Dr. Franz Kahle (Grüne) hatte schon im Bauausschuss am Donnerstagabend verkündet, dass Aslan auf den Magistrat zugekommen sei. So gebe es „im Hintergrund ernsthafte Bemühungen“ das Projekt wieder aufzunehmen. In einer E-Mail an den Magistrat, die der OP vorliegt, hatte Brigitte Aslan, Frau des Bauherrn und Eigentümerin des Grundstücks, am Montag, 18. Mai um einen Erlass von Kanalbenutzungsgebühren sowie deren Säumniszuschläge aus dem Jahr 1999 in Höhe von 6000 DM, also rund 3000 Euro  gebeten. „Nach unserem langjährigen Auslandsaufenthalt mussten wir jedoch leider feststellen, dass die durch Sie eingetragene Sicherungshypothek in Höhe von zirka 6000 DM  immer noch eingetragen ist“, heißt es in dem Schreiben.

Baugenehmigung läuft nur noch knapp zwei Jahre

Dadurch sei „ein nicht unerheblicher finanzieller Schaden und somit die Verzögerung der Fertigstellung des Wohn-  und Geschäftshauses“ entstanden. Bedauern über die 17 Jahre lang unbefriedigende Situation kommt in der E-Mail nicht zum Ausdruck.

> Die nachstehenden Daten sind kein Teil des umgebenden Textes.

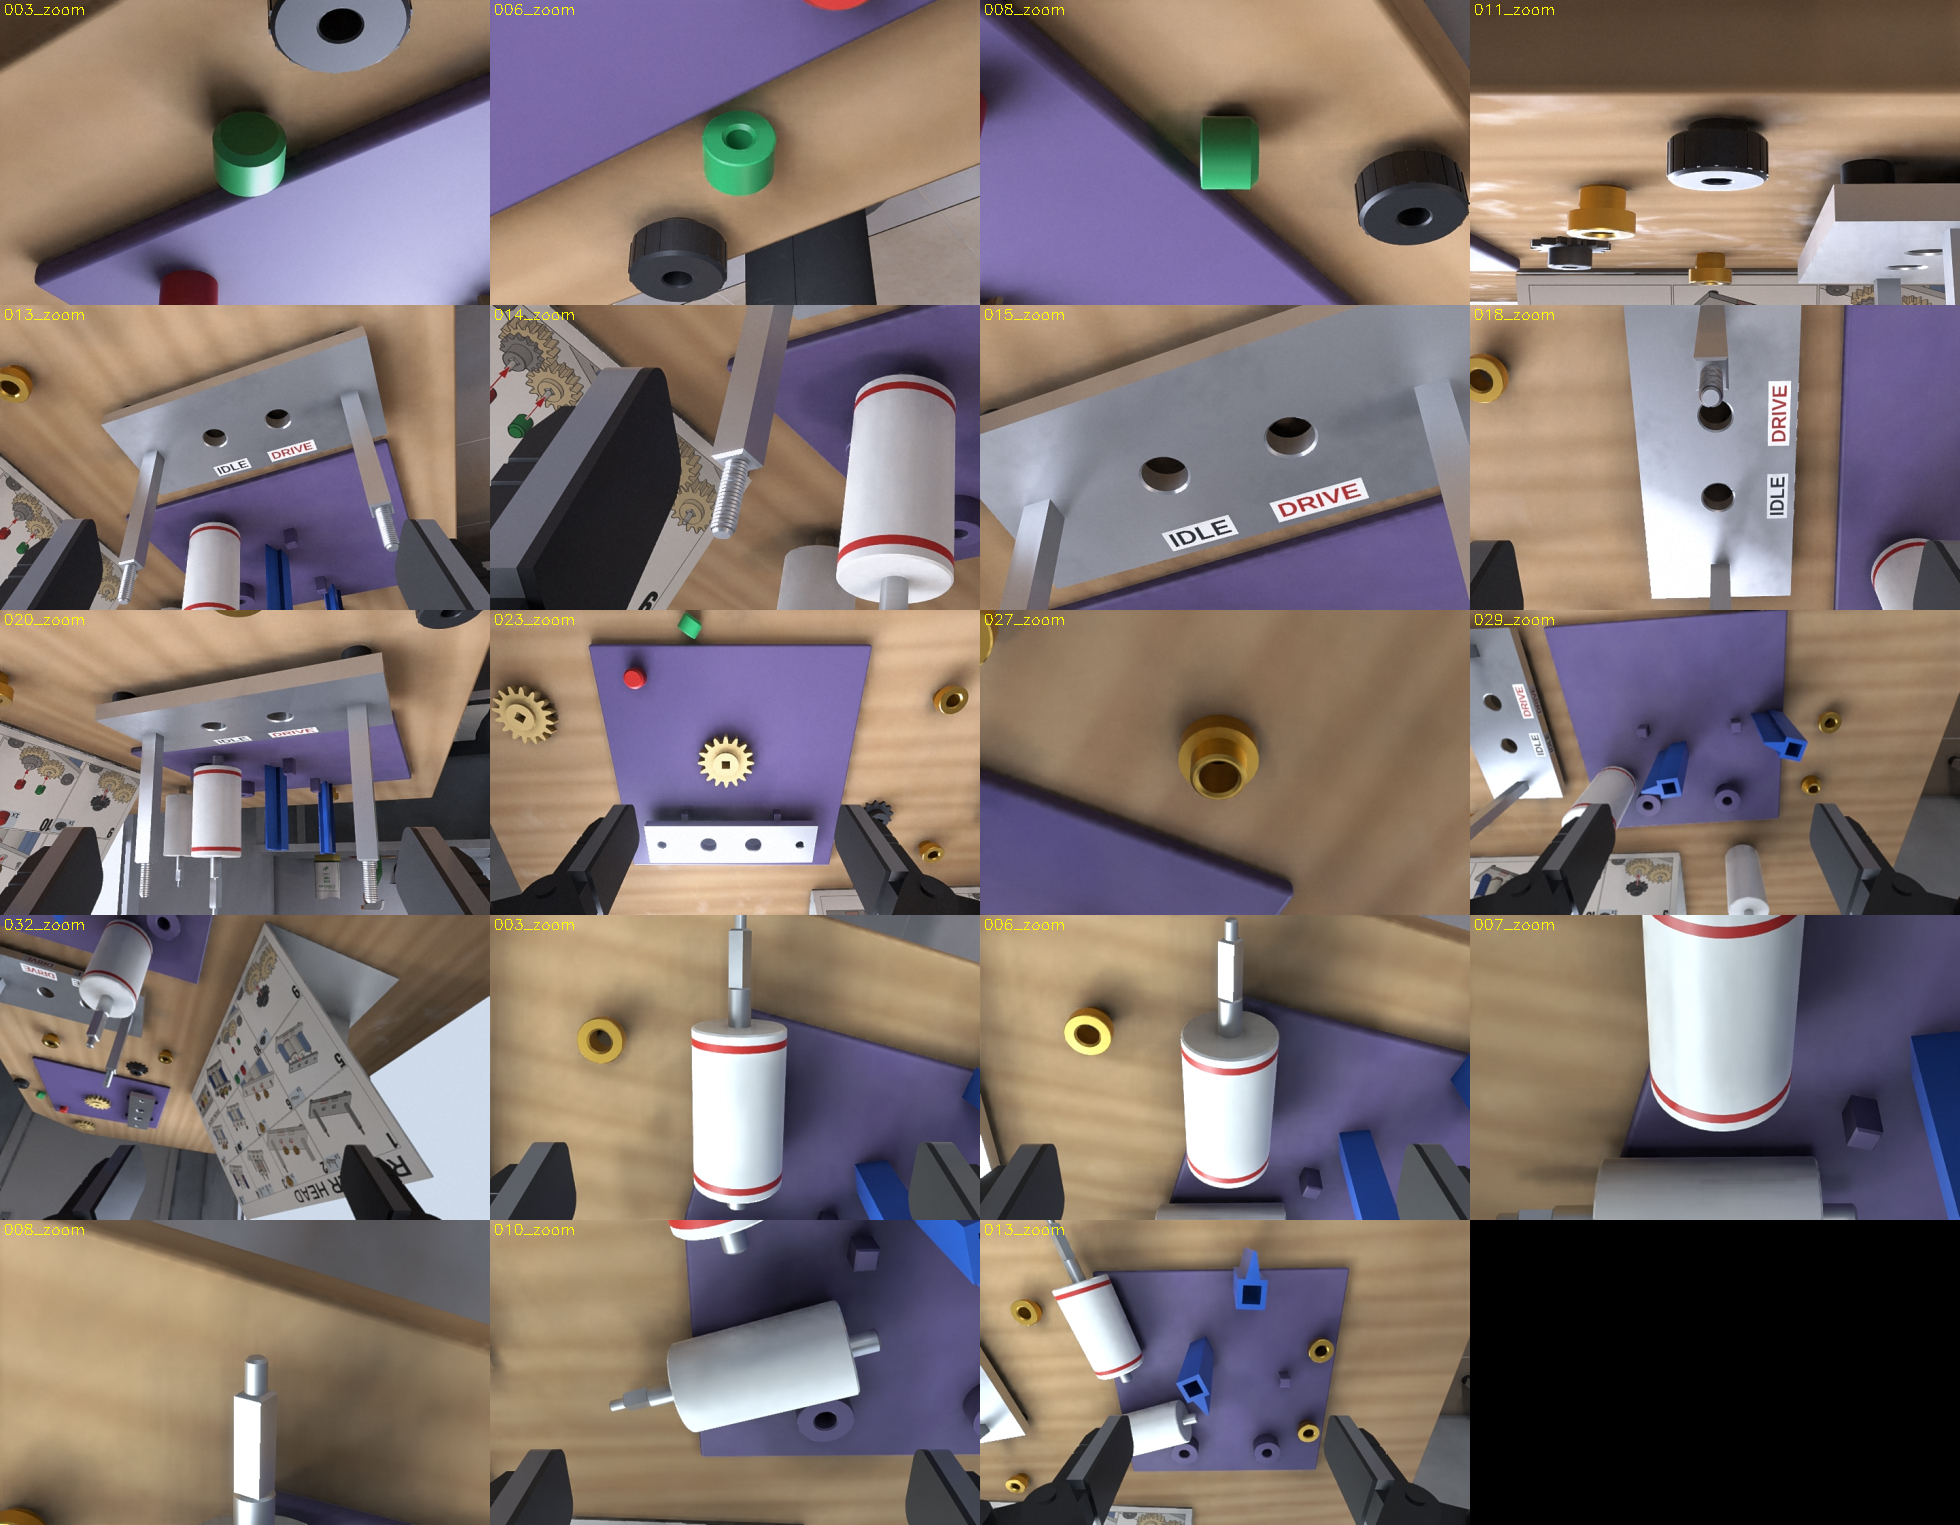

Weiter heißt es dort: „Da bereits erfolglose Vollstreckungsmaßnahmen Ihrerseits eingeleitet worden sind, bitten wir um eine baldige wohlwollende Beurteilung, damit überhaupt die Fertigstellung gemäß der neu erteilten Baugenehmigung vom 11. September 2013 umgehend durch unsere Investorengruppe in die Wege geleitet werden kann.“ Aslan war gestern für die OP leider nicht erreichbar.

Wie Kahle im Bauausschuss erläuterte, läuft die Baugenehmigung noch knapp zwei Jahre. In dieser Zeit hat die Stadt keine Handhabe gegen den Investor. Sollte sie eine Zwangsvollstreckung einleiten, würde sie daraus selbst kein Geld erhalten, da sie nicht der größte Gläubiger ist. „Es ist eine Abwägung, wie viel wir in eine solche Zwangsvollstreckung investieren wollen, ohne etwas wiederzubekommen“, so Kahle. Sollte sich trotz der neuen Hoffnungen nichts an dem Gebäude tun, sei das aber „vielleicht irgendwann die einzige Möglichkeit“.

Der Antrag der Fraktion Die Linke wurde im Bauausschuss verändert und dann einstimmig  zur Annahme empfohlen. Im ursprünglichen Antrag sollte die Stadt aufgefordert werden, dem Eigentümer eine „letzte Frist“ zu setzen und die Ruine andernfalls abzureißen. In der abgeänderten Version soll der Magistrat nun lediglich „darauf hinwirken, dass die Situation um die Bauruine zu einem zufriedenstellenden Ergebnis geführt wird“.